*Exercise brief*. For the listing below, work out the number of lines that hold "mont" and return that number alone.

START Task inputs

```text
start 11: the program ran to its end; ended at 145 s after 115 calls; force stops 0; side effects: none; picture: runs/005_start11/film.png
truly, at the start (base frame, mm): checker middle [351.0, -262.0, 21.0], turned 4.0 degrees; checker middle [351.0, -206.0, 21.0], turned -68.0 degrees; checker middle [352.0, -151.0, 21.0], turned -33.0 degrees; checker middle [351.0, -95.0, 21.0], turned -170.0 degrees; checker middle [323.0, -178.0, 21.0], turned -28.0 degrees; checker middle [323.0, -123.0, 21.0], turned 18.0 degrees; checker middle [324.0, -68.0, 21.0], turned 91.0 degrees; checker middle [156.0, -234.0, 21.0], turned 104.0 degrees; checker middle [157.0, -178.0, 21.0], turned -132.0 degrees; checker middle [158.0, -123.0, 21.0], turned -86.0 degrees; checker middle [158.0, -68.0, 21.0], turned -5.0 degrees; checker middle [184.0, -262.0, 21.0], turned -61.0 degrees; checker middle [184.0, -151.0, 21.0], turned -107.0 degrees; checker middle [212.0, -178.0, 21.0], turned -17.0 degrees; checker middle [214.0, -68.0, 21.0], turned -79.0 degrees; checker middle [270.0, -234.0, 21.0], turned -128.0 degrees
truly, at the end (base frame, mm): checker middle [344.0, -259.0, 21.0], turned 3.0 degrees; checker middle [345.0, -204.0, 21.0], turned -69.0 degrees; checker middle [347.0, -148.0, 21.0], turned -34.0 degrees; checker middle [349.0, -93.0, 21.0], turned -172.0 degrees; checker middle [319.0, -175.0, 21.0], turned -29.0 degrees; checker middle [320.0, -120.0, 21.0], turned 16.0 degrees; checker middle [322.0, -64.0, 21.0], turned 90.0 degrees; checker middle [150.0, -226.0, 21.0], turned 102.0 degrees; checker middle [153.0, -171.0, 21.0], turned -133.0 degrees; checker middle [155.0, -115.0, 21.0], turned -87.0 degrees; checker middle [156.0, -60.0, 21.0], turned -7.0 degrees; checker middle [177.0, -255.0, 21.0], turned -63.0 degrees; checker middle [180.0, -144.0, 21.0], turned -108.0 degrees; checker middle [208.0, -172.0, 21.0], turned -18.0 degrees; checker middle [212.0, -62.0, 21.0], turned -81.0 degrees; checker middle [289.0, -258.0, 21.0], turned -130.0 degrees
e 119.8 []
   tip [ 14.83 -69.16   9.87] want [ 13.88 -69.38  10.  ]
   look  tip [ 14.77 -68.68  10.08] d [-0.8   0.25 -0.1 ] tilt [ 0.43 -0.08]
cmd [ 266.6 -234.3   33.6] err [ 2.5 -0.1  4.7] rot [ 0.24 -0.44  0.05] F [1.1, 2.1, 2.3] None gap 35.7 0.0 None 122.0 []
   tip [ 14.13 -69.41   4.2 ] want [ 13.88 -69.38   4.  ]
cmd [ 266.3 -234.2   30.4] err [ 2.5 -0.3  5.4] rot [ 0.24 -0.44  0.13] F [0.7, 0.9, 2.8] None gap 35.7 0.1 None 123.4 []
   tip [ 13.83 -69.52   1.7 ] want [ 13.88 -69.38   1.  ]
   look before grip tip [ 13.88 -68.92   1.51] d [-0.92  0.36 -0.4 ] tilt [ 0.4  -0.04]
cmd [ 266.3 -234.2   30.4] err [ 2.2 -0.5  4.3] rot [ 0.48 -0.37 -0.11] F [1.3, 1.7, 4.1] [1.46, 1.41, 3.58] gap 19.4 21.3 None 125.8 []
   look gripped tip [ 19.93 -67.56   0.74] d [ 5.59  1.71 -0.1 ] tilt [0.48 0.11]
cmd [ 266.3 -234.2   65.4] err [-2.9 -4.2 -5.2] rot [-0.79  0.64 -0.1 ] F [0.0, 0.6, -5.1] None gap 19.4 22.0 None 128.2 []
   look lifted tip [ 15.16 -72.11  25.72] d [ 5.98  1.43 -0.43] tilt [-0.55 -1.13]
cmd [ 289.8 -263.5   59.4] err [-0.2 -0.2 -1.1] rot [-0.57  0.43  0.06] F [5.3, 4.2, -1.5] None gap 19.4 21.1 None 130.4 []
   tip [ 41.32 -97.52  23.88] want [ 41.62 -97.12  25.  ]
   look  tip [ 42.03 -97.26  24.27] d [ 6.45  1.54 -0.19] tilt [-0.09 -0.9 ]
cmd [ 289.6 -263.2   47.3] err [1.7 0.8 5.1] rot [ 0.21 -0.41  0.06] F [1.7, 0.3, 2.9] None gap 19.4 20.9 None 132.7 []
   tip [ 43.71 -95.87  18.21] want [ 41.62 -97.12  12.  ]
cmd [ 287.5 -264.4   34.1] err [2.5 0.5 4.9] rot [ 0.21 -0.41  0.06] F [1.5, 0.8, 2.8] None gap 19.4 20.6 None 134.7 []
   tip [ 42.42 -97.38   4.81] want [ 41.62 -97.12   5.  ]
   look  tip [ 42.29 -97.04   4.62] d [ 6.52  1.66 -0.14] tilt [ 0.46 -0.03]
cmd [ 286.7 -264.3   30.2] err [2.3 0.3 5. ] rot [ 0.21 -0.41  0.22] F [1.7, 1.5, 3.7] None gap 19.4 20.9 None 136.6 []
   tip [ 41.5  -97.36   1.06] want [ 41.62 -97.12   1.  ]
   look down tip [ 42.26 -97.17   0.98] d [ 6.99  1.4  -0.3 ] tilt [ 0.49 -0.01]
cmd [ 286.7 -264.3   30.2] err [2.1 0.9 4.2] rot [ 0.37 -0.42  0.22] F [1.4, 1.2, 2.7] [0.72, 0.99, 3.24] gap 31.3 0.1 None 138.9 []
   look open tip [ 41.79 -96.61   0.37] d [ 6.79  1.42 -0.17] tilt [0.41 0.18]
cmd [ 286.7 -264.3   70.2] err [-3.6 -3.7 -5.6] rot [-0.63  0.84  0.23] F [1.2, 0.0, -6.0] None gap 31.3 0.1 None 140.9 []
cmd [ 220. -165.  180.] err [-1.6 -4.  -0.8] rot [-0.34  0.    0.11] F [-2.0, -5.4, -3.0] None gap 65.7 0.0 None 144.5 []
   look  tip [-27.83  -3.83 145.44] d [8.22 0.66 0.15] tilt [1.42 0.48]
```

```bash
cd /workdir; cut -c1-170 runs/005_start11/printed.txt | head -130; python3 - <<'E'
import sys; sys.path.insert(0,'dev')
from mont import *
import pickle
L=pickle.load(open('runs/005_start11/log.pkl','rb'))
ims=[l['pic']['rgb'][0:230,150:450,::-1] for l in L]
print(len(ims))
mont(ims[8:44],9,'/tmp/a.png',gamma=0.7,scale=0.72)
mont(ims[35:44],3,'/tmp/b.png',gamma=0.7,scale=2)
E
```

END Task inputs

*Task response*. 3